We can already see that many of these occurrences overlap with each other and are not from intervals of the same size. Now, PBDB data is noisy and some of that is due to noise, but some of it is just due to differences in how well collections can be chronostratigraphically constrained. So, here we have a data set where taxa may be represented by hundreds of date-values, effectively two date bounds for every collection a taxon occurs in.

We could try visualizing this; first let’s group the occurrences by species…

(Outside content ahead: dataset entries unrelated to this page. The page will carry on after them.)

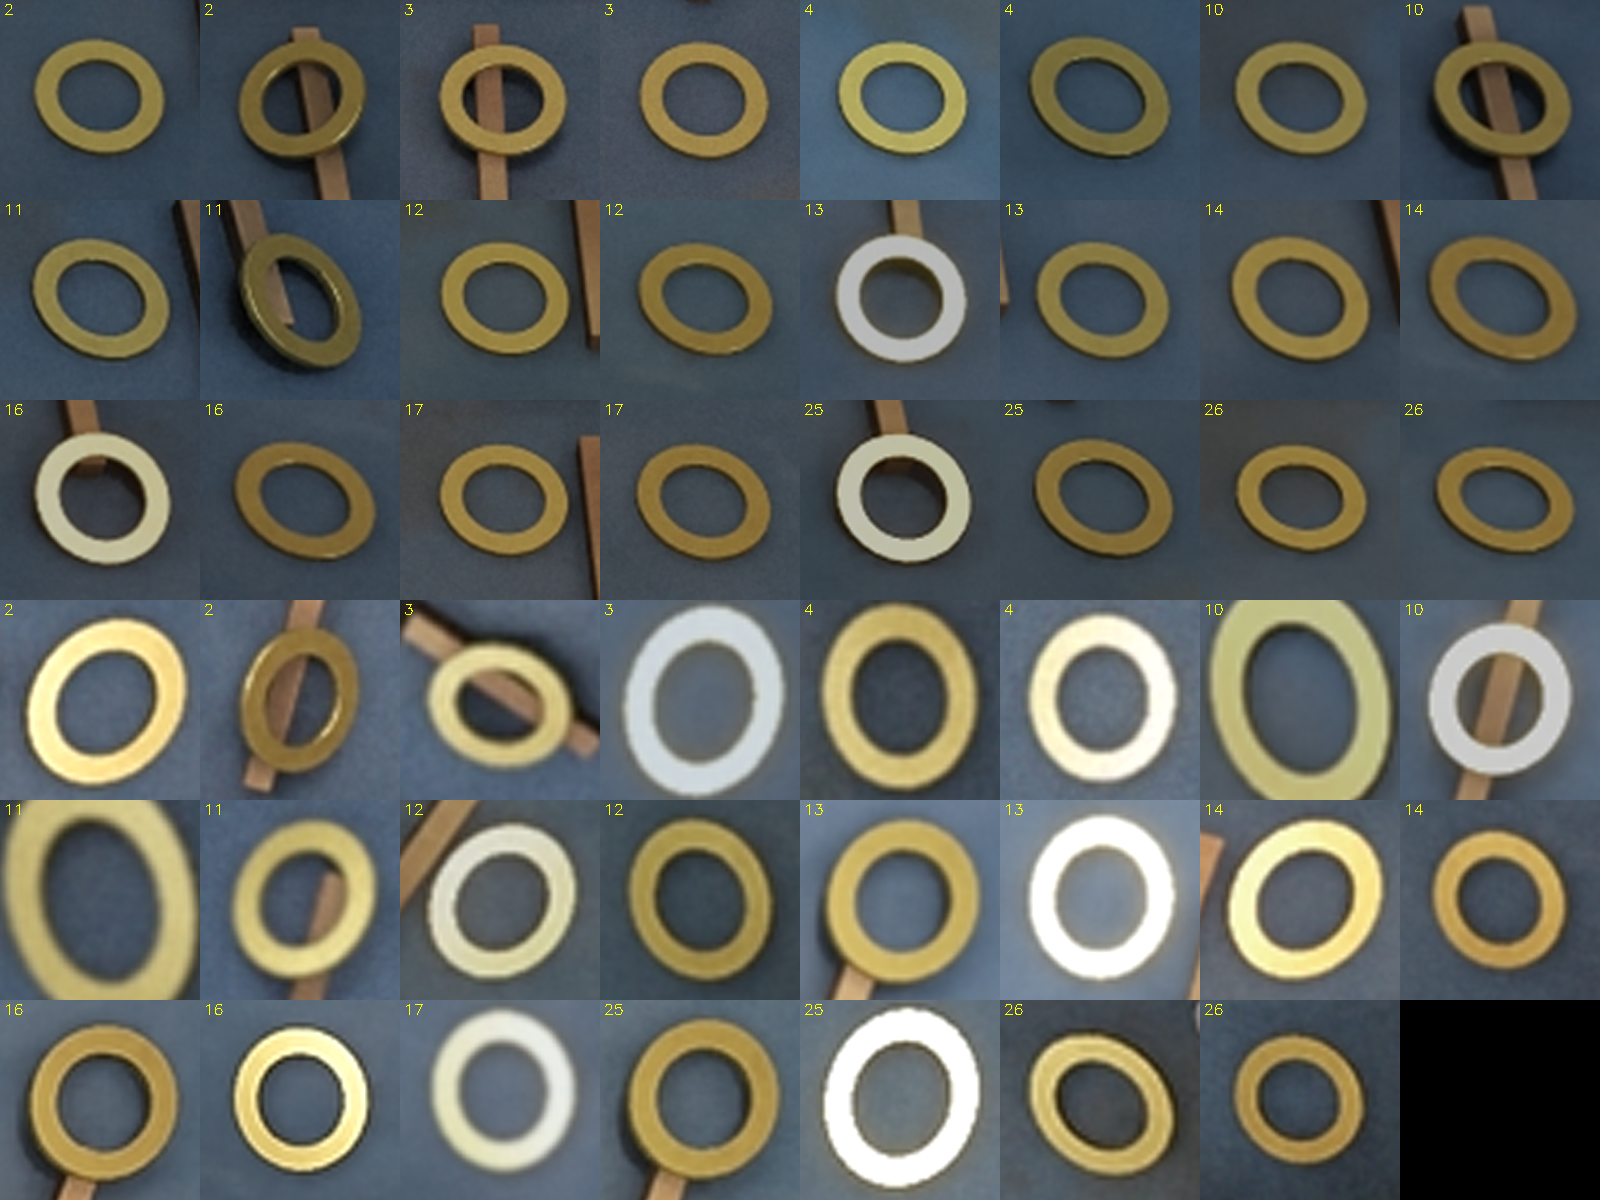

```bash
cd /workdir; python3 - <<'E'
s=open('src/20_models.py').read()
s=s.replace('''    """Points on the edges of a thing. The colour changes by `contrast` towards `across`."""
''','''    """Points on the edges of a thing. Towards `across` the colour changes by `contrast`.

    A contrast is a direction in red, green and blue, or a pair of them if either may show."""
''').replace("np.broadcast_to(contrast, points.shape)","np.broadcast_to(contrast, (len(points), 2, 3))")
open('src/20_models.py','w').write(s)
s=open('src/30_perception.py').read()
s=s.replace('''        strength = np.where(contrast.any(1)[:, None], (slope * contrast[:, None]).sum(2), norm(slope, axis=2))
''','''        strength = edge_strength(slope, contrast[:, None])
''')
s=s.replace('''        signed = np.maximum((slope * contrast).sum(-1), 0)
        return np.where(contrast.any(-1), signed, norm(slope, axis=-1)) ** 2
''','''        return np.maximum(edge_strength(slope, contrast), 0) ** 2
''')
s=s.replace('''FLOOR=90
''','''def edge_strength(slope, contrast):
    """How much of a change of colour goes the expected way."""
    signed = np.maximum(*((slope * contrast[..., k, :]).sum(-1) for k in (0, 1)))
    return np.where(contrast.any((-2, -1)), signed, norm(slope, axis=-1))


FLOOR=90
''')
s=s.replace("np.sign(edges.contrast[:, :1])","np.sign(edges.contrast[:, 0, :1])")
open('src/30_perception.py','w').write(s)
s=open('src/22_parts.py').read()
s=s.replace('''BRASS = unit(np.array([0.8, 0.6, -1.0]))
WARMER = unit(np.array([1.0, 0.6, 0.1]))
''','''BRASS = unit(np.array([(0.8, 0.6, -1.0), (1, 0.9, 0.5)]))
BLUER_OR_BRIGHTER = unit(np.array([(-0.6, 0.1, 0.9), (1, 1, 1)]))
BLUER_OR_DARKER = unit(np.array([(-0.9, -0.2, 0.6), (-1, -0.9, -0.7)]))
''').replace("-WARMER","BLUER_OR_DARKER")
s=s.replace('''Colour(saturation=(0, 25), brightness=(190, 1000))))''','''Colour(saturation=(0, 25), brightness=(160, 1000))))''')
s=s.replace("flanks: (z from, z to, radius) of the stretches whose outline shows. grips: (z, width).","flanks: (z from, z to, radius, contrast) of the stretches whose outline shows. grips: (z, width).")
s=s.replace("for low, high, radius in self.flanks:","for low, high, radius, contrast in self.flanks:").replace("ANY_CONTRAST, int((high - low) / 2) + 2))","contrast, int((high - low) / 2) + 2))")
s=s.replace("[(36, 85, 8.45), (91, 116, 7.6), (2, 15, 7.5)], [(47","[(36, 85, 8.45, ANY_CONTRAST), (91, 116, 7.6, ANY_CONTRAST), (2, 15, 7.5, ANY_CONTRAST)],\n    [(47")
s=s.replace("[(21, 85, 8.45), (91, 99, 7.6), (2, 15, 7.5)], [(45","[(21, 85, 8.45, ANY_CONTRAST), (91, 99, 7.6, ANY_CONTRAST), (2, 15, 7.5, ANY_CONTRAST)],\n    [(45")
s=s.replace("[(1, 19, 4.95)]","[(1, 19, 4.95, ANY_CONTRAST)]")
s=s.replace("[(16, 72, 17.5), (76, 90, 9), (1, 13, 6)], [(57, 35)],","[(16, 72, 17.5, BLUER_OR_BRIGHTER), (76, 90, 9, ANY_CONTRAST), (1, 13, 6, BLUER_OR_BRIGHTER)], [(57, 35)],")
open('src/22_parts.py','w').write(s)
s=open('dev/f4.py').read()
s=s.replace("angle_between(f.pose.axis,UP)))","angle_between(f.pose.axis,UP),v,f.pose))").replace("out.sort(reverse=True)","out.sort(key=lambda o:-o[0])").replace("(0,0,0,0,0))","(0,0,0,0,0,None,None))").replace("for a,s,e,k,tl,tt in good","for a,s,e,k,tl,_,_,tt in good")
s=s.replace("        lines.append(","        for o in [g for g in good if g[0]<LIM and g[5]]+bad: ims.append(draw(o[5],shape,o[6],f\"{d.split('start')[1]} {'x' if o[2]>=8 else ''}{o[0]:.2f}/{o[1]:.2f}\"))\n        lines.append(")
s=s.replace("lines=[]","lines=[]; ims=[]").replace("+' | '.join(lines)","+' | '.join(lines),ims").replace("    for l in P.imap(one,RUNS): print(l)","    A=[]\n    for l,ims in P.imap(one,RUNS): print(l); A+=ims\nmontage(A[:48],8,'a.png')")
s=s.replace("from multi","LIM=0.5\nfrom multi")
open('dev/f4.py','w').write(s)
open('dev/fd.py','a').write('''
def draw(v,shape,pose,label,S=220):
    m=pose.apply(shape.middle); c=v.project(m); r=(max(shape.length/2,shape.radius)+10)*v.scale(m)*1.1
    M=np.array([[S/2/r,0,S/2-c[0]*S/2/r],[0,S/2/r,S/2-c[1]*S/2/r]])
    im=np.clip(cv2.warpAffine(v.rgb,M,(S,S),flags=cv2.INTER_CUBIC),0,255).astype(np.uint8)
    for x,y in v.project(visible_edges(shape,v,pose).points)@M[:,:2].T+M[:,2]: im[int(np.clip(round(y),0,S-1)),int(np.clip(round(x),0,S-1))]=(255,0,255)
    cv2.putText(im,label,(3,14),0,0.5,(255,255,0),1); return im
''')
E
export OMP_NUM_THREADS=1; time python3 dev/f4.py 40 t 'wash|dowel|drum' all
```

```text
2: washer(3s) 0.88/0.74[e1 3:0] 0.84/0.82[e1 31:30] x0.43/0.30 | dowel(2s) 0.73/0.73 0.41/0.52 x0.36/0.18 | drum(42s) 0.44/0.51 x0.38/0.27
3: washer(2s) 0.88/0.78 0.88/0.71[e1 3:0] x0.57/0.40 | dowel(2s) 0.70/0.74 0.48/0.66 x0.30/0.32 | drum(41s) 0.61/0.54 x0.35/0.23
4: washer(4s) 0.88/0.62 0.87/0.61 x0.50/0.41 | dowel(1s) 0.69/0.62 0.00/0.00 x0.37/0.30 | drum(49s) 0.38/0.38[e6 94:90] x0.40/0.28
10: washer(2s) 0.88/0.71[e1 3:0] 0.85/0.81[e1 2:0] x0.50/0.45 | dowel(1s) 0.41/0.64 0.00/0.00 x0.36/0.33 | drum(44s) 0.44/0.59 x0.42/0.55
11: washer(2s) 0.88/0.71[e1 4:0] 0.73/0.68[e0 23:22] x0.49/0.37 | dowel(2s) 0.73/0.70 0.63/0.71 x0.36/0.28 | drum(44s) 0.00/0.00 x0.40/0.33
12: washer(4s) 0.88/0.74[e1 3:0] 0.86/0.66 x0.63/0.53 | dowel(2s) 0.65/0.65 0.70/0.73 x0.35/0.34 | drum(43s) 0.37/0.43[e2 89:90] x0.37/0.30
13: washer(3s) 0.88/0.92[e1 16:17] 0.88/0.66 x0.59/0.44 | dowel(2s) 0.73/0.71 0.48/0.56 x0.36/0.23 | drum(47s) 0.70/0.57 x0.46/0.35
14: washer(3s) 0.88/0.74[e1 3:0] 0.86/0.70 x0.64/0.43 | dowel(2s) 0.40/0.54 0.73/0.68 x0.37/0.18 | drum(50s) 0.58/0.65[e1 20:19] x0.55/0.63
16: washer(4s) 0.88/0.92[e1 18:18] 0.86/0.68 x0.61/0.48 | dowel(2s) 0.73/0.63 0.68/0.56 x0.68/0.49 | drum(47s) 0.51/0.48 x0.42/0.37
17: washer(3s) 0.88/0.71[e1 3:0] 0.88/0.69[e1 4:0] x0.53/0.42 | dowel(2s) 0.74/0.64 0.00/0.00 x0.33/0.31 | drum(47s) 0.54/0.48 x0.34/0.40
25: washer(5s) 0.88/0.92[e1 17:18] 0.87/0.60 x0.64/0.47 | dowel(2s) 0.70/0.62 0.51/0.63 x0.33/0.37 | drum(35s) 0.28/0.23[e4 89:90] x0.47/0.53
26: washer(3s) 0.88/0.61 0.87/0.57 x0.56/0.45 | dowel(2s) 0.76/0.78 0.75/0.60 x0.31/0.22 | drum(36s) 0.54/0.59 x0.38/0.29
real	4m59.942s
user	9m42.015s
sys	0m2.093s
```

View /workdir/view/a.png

occList<-lapply(unique(nemaData$ids),function(x) nemaData[x==nemaData$ids,c("eag","lag"), drop=FALSE])
occList<-lapply(occList,function(x) x[order(x[,1]),, drop=FALSE])
names(occList)<-unique(nemaData$ids)

print(occList)
## $gracilis
##        eag   lag
## 1:20 455.8 449.5
## 1:48 458.4 453.0
## 1:16 460.9 449.5
## 1:22 460.9 456.1
## 1:36 460.9 456.1
## 1:38 460.9 456.1
## 1:41 460.9 456.1
## 1:43 460.9 456.1
## 1:45 460.9 449.5
## 1:46 460.9 449.5
## 1:49 460.9 456.1
## 1:4  470.0 458.4
## 
## $exilis
##        eag   lag
## 1:39 460.9 456.1
## 1:40 460.9 456.1
## 1:42 460.9 456.1
## 2    460.9 449.5

And now let’s plot the bounds of the age uncertainty for each of the occurrences, color-coded for their species.

par(yaxt="n")
plot(0, 0, type="n", xlim=c(max(sapply(occList,max))*1.02, min(sapply(occList,min)))*.98,
     ylim=c(0,sum(sapply(occList,nrow))+(2*length(occList))),
     ylab = "", xlab = "Time (Ma)", main="Age Uncertainty of PBDB Occurrences for Nemagraptus Species")

occColors<-rainbow(length(occList))

count<-1
for(i in 1:length(occList)){
  for(j in 1:nrow(occList[[i]])){
    lines(occList[[i]][j,],c(count,count),lwd=3,col=occColors[i])
    count<-count+1
  }
  count<-count+2
  }

That wasn’t so impressive, as Nemagraptus is a rather species-poor graptolite genus. Let’s try its close dicranograptid cousin genus, Dicellograptus. This time, we’ll make the plotting code a function.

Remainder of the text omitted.